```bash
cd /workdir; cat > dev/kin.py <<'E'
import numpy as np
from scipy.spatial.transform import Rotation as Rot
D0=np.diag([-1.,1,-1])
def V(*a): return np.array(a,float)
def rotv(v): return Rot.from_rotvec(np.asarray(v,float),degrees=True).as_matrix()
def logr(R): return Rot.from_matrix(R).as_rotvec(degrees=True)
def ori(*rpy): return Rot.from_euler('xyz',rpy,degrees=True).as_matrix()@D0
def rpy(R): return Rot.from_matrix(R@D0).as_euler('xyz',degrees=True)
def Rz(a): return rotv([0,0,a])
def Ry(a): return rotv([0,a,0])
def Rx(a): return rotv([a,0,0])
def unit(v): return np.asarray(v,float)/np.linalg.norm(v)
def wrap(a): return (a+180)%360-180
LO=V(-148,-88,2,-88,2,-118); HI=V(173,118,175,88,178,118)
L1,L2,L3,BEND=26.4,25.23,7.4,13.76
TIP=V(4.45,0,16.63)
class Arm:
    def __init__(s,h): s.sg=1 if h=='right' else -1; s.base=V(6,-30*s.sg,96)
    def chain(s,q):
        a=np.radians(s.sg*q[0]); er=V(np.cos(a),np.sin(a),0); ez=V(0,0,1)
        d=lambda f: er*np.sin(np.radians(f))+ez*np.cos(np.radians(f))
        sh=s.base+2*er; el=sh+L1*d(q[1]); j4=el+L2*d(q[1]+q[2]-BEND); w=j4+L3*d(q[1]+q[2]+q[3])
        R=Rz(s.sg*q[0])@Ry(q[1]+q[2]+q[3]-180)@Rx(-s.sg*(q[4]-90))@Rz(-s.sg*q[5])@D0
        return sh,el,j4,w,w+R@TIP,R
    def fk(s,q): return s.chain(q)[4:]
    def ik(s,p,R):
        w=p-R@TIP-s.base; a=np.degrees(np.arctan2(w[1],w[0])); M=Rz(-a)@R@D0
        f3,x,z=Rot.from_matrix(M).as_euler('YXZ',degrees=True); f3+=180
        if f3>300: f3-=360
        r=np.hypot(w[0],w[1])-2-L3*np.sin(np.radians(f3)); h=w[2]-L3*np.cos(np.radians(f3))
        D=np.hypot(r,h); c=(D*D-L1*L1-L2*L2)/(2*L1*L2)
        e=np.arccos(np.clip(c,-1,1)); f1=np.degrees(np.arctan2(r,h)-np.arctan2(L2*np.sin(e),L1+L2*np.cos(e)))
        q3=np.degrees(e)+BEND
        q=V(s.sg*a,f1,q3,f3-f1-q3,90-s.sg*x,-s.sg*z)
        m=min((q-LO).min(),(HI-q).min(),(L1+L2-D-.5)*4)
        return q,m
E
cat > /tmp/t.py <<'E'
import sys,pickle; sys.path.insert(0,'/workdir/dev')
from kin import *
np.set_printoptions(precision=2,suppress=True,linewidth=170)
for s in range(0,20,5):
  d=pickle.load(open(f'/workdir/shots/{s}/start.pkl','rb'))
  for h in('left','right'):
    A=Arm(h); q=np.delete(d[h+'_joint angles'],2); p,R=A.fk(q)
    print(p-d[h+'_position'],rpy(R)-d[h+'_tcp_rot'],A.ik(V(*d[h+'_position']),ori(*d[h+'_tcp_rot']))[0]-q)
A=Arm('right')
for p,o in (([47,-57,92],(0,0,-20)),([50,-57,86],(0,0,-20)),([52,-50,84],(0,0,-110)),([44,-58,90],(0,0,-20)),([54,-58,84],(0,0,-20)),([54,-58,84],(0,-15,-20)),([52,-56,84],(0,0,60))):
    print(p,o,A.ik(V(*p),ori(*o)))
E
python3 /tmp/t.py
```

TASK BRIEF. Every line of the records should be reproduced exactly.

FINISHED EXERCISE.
```bash
cd /workdir; cat > dev/kin.py <<'E'
import numpy as np
from scipy.spatial.transform import Rotation as Rot
D0=np.diag([-1.,1,-1])
def V(*a): return np.array(a,float)
def rotv(v): return Rot.from_rotvec(np.asarray(v,float),degrees=True).as_matrix()
def logr(R): return Rot.from_matrix(R).as_rotvec(degrees=True)
def ori(*rpy): return Rot.from_euler('xyz',rpy,degrees=True).as_matrix()@D0
def rpy(R): return Rot.from_matrix(R@D0).as_euler('xyz',degrees=True)
def Rz(a): return rotv([0,0,a])
def Ry(a): return rotv([0,a,0])
def Rx(a): return rotv([a,0,0])
def unit(v): return np.asarray(v,float)/np.linalg.norm(v)
def wrap(a): return (a+180)%360-180
LO=V(-148,-88,2,-88,2,-118); HI=V(173,118,175,88,178,118)
L1,L2,L3,BEND=26.4,25.23,7.4,13.76
TIP=V(4.45,0,16.63)
class Arm:
    def __init__(s,h): s.sg=1 if h=='right' else -1; s.base=V(6,-30*s.sg,96)
    def chain(s,q):
        a=np.radians(s.sg*q[0]); er=V(np.cos(a),np.sin(a),0); ez=V(0,0,1)
        d=lambda f: er*np.sin(np.radians(f))+ez*np.cos(np.radians(f))
        sh=s.base+2*er; el=sh+L1*d(q[1]); j4=el+L2*d(q[1]+q[2]-BEND); w=j4+L3*d(q[1]+q[2]+q[3])
        R=Rz(s.sg*q[0])@Ry(q[1]+q[2]+q[3]-180)@Rx(-s.sg*(q[4]-90))@Rz(-s.sg*q[5])@D0
        return sh,el,j4,w,w+R@TIP,R
    def fk(s,q): return s.chain(q)[4:]
    def ik(s,p,R):
        w=p-R@TIP-s.base; a=np.degrees(np.arctan2(w[1],w[0])); M=Rz(-a)@R@D0
        f3,x,z=Rot.from_matrix(M).as_euler('YXZ',degrees=True); f3+=180
        if f3>300: f3-=360
        r=np.hypot(w[0],w[1])-2-L3*np.sin(np.radians(f3)); h=w[2]-L3*np.cos(np.radians(f3))
        D=np.hypot(r,h); c=(D*D-L1*L1-L2*L2)/(2*L1*L2)
        e=np.arccos(np.clip(c,-1,1)); f1=np.degrees(np.arctan2(r,h)-np.arctan2(L2*np.sin(e),L1+L2*np.cos(e)))
        q3=np.degrees(e)+BEND
        q=V(s.sg*a,f1,q3,f3-f1-q3,90-s.sg*x,-s.sg*z)
        m=min((q-LO).min(),(HI-q).min(),(L1+L2-D-.5)*4)
        return q,m
E
cat > /tmp/t.py <<'E'
import sys,pickle; sys.path.insert(0,'/workdir/dev')
from kin import *
np.set_printoptions(precision=2,suppress=True,linewidth=170)
for s in range(0,20,5):
  d=pickle.load(open(f'/workdir/shots/{s}/start.pkl','rb'))
  for h in('left','right'):
    A=Arm(h); q=np.delete(d[h+'_joint angles'],2); p,R=A.fk(q)
    print(p-d[h+'_position'],rpy(R)-d[h+'_tcp_rot'],A.ik(V(*d[h+'_position']),ori(*d[h+'_tcp_rot']))[0]-q)
A=Arm('right')
for p,o in (([47,-57,92],(0,0,-20)),([50,-57,86],(0,0,-20)),([52,-50,84],(0,0,-110)),([44,-58,90],(0,0,-20)),([54,-58,84],(0,0,-20)),([54,-58,84],(0,-15,-20)),([52,-56,84],(0,0,60))):
    print(p,o,A.ik(V(*p),ori(*o)))
E
python3 /tmp/t.py
```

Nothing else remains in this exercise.